Central Bridge & Construction Co. v. Chicago & Northwestern Railway Co.

129 Neb. 726 | Neb. | 1935

Carter, J.

The cases under consideration on this appeal were tried together in the court below and briefed and argued together in this court. The judgments appealed from are identical in form except as to the amounts. Each of the plaintiffs filed'claims before the state railway commission to recover back certain freight charges which it had paid, but which it now claims were excessive. The state railway commission ordered a refund of the excessive amount which the company failed'to pay. Plaintiffs then filed suit in the district court to enforce payment of the claims and recovered judgments for the amounts thereof. The defendant prosecutes these appeals from each of the judgments entered.

It is not disputed in the evidence that an overcharge was made in the hauling of gravel for each of the appellees, due to the fact that the mileage from the gravel pits to the points of destination was incorrectly figured. It is the contention of the defendant that these cases were filed under the reparations statute, the same being sections 75-510 to 75-512, inclusive, Comp. St. 1929, and that appellees are limited to the remedies provided therein.

The state railway commission was created by constitutional amendment in 1906. Const. art. IV, sec. 20. The powers of the commission were defined by legislative act, *729pursuant to the constitutional provision, in 1907. Laws 1907, ch. 90. This act, which we will hereafter designate as the act of 1907, contained, in part, the following provisions: “The commission shall have the power, and it shall be its duty to make all necessary classifications and to fix all necessary rates, charges and regulations to govern and regulate the freight and passenger tariffs of railway companies and common carriers, the power to correct abuses and prevent unjust discriminations, extortions and overcharges in rates of freight and passenger tariffs on the different railroads' in this state, and to enforce the same by having .the penalties inflicted as hereinafter provided, through proper courts having jurisdiction.” Comp. St. 1929, sec. 75-203. It will be noted that the only method of enforcement directly expressed in this act was by the infliction of penalties. The act did give authority to the railway commission “to correct abuses and prevent unjust discriminations, extortions and overcharges.” This provision authorizes the railway commission to make awards in proper cases. To hold otherwise would defeat the very purpose of the act as therein expressed. There was no express provision in the act granting the shipper the right to sue in the courts to recover overcharges which might be awarded by the railway commission.

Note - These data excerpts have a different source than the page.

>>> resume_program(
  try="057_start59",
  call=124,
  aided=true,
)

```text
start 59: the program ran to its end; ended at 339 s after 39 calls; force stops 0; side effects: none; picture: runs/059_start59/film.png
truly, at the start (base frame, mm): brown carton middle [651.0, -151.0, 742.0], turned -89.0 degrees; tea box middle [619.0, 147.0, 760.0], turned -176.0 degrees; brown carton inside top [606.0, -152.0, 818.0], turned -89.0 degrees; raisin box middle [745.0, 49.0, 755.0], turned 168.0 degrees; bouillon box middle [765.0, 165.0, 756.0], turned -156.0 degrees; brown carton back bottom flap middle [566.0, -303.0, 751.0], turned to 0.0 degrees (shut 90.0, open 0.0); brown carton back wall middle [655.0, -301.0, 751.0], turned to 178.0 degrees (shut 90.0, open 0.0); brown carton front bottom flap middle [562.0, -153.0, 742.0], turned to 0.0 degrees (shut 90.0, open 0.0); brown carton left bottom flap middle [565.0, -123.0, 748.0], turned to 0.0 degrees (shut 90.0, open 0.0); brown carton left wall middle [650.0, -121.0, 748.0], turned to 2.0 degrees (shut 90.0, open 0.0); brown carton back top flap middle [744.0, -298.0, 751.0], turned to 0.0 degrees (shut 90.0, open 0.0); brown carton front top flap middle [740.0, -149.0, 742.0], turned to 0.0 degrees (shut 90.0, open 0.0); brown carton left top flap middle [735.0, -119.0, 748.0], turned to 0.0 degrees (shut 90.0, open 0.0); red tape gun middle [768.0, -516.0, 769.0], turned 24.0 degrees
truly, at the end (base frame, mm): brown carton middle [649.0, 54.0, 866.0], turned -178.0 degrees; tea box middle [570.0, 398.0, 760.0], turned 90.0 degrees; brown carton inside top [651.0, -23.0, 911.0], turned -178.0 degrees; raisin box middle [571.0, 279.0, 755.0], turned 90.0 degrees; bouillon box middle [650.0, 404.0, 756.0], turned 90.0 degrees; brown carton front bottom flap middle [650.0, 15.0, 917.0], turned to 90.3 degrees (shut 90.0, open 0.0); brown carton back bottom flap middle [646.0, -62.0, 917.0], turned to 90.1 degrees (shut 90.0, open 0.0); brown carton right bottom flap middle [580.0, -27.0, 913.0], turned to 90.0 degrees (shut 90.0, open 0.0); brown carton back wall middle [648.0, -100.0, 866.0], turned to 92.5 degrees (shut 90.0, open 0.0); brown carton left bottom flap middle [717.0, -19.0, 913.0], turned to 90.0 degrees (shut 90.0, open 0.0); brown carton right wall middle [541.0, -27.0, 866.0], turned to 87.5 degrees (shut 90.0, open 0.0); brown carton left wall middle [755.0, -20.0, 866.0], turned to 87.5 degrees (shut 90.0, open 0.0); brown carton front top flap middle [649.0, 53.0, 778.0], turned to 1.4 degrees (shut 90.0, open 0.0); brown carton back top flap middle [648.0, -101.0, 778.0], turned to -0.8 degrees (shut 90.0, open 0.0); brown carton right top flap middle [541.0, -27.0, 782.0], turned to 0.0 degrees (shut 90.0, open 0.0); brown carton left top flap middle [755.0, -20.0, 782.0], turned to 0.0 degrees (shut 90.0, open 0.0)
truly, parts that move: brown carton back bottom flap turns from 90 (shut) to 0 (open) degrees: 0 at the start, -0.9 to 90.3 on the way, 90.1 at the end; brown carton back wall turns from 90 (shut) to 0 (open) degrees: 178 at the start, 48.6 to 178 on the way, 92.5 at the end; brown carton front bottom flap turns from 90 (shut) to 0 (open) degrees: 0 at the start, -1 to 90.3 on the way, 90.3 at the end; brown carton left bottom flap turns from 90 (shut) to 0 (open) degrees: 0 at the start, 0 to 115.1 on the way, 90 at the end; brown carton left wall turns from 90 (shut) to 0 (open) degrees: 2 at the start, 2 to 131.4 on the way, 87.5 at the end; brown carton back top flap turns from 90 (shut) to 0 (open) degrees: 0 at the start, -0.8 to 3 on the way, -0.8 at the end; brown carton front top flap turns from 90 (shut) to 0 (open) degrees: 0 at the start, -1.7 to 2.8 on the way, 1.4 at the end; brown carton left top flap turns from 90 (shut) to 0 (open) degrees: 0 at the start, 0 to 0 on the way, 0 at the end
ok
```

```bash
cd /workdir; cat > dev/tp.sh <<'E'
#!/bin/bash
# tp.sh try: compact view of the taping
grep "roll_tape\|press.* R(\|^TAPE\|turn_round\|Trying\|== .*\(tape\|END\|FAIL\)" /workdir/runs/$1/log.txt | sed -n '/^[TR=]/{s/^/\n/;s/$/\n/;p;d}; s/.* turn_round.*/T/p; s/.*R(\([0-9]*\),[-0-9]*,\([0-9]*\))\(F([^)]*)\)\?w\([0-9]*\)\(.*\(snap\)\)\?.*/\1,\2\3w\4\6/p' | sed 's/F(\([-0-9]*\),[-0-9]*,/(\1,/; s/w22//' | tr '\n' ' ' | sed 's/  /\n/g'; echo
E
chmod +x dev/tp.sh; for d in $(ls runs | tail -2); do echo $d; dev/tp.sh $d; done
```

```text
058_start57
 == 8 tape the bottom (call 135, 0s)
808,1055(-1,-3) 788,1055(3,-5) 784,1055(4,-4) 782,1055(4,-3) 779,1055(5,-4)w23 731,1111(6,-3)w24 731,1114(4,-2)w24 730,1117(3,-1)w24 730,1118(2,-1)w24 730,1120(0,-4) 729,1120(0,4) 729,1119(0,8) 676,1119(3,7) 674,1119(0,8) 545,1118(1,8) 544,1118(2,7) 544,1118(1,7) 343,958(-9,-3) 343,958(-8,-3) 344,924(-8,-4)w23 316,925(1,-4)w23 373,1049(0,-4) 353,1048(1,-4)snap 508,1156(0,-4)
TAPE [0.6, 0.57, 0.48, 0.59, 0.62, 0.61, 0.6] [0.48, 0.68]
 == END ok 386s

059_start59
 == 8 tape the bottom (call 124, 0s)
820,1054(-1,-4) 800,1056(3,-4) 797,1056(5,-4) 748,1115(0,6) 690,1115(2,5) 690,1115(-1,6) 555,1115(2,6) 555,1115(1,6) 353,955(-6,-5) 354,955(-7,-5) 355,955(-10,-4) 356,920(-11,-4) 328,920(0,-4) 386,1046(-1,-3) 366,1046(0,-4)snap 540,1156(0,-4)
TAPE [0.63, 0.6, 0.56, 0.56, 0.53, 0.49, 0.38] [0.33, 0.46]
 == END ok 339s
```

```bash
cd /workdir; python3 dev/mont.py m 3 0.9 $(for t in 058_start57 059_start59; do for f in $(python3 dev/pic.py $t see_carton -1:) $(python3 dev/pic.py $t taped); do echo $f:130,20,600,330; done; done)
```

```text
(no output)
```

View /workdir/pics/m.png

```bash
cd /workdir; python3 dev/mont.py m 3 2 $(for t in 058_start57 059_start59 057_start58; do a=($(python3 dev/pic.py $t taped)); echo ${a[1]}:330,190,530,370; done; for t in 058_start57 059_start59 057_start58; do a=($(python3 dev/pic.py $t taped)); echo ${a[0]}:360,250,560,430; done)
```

It can hardly be argued that enforcement of the act by the infliction of penalties upon the offending railroad would in any manner recompense the shipper for the wrong he has suffered. There is no question that an action existed at common law for the recovery of overcharges exacted by a railroad company.

In Tift v. Southern R. Co., 123 Fed. 789, the court said: “The difference in the obligation of a common carrier and that of a private individual is that the former has undertaken a duty to the public. Having undertaken that duty, it was settled by the common law that the common carrier must carry for all, to the extent of his capacity, without unjust or unreasonable discrimination either in charges or in the facilities for actual transportation.”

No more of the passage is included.